Triple Chocolate Brownies with Salted Caramel Sauce
[Prep Time]: 20 minutes / [Cook Time]: 45 minutes
Serves: 12
Brownies
- 2 ounces (60g) semi-sweet dark chocolate, chopped
- 1/2 cup (115g) butter, diced
- 1½ cups (150g) sugar
- 3 large eggs
- 1½ teaspoons vanilla extract
- 1/2 cup (40g) cocoa powder
- 1/2 cup (65g) all-purpose flour
- ½ teaspoon kosher salt
- 3 ounces (85g) white chocolate chips
- 3 ounces (85g) milk chocolate chips
Salted Caramel Sauce
- 2 tablespoons (30g) butter, diced
- 1/3 cup (65g) brown sugar
- 3 tablespoons (45ml) heavy cream
- 1 teaspoon vanilla extract
- ½ teaspoon sea salt flakes
To Serve
- Vanilla ice cream
Method
- Line an 8-inch (20cm) square cake pan with parchment paper and grease lightly with cooking spray.

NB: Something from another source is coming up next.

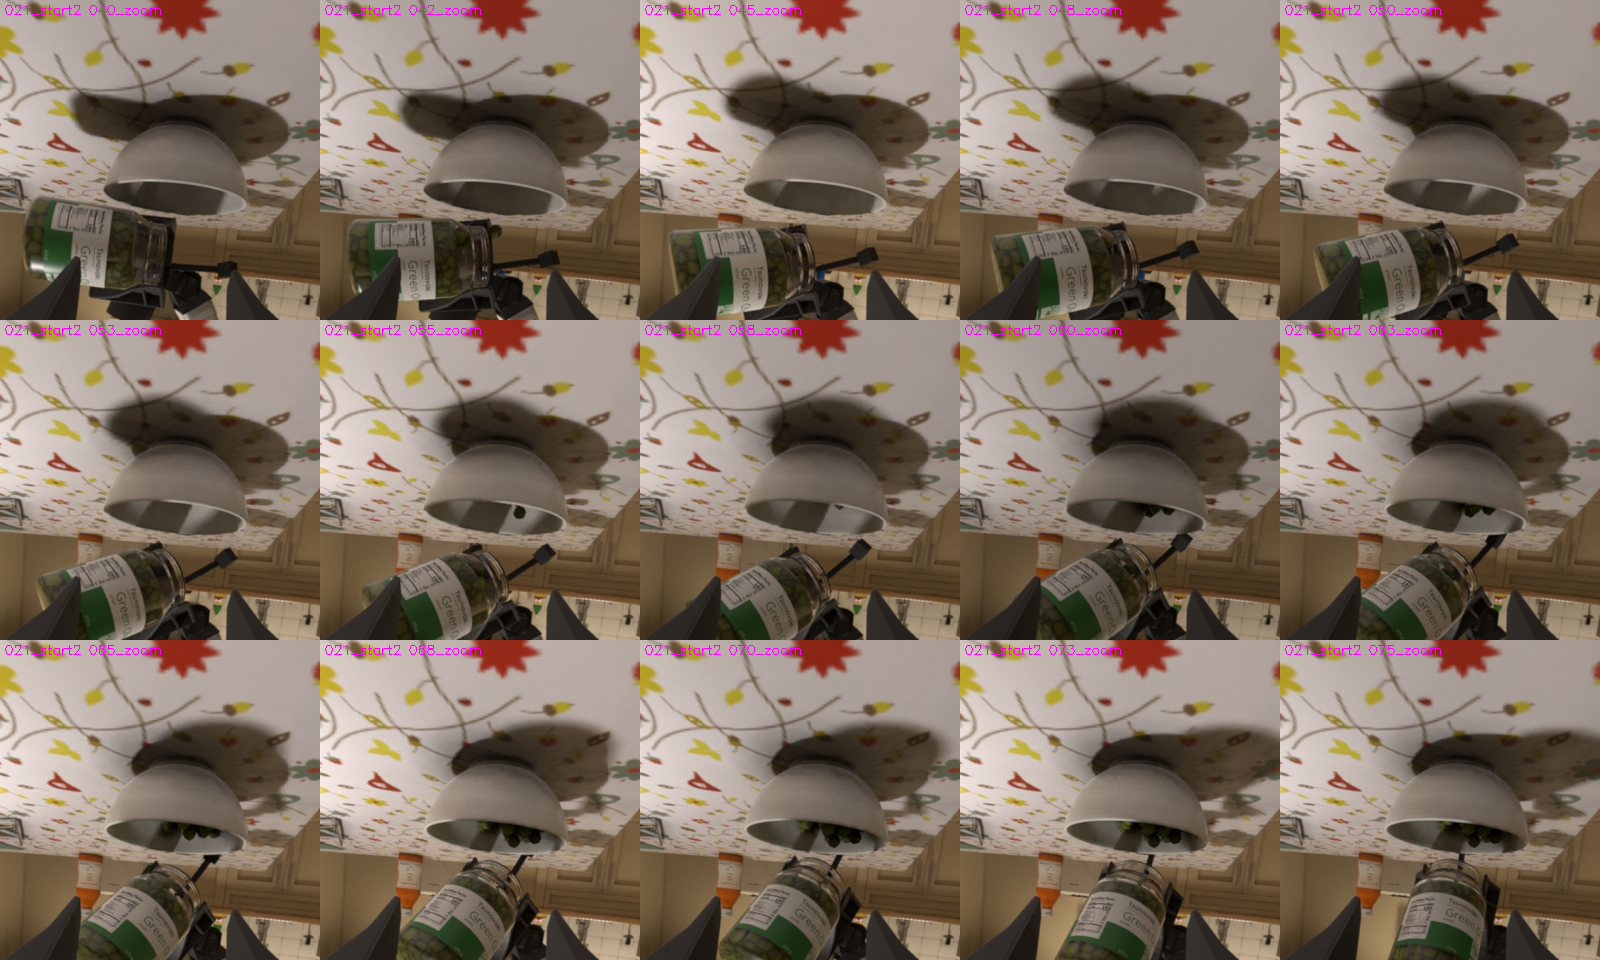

- Place dark chocolate, butter and sugar into a large microwave safe bowl. Press the MELT CHOCOLATE shortcut, select 8 ounces and press START. Stir halfway through, when prompted. At the end of cooking, stir until smooth. Cool 10 minutes then use a hand mixer to beat in eggs, one at a time, and then vanilla.
- Sift cocoa, flour, and salt together and gently fold into mixture along with chocolate chips. Pour into prepared pan and smooth top.
- Place trivet on turntable. Press OVEN and set 350°F for 45 minutes. Press START to preheat oven. When preheat has completed, place pan on trivet and press START to begin cooking.
- Cool brownies in pan. Meanwhile, make Salted Caramel Sauce.
- Combine butter, sugar, cream and vanilla in a microwave safe jug. Press MICROWAVE and set 80% for 1 minute. Press START to begin cooking. Add salt and stir until butter is melted and sugar dissolved.
- Press MICROWAVE and set 80% for 1 minute. Press START to begin cooking. Stir sauce and set aside to cool to room temperature.
- Serve brownies with vanilla ice cream and Salted Caramel Sauce.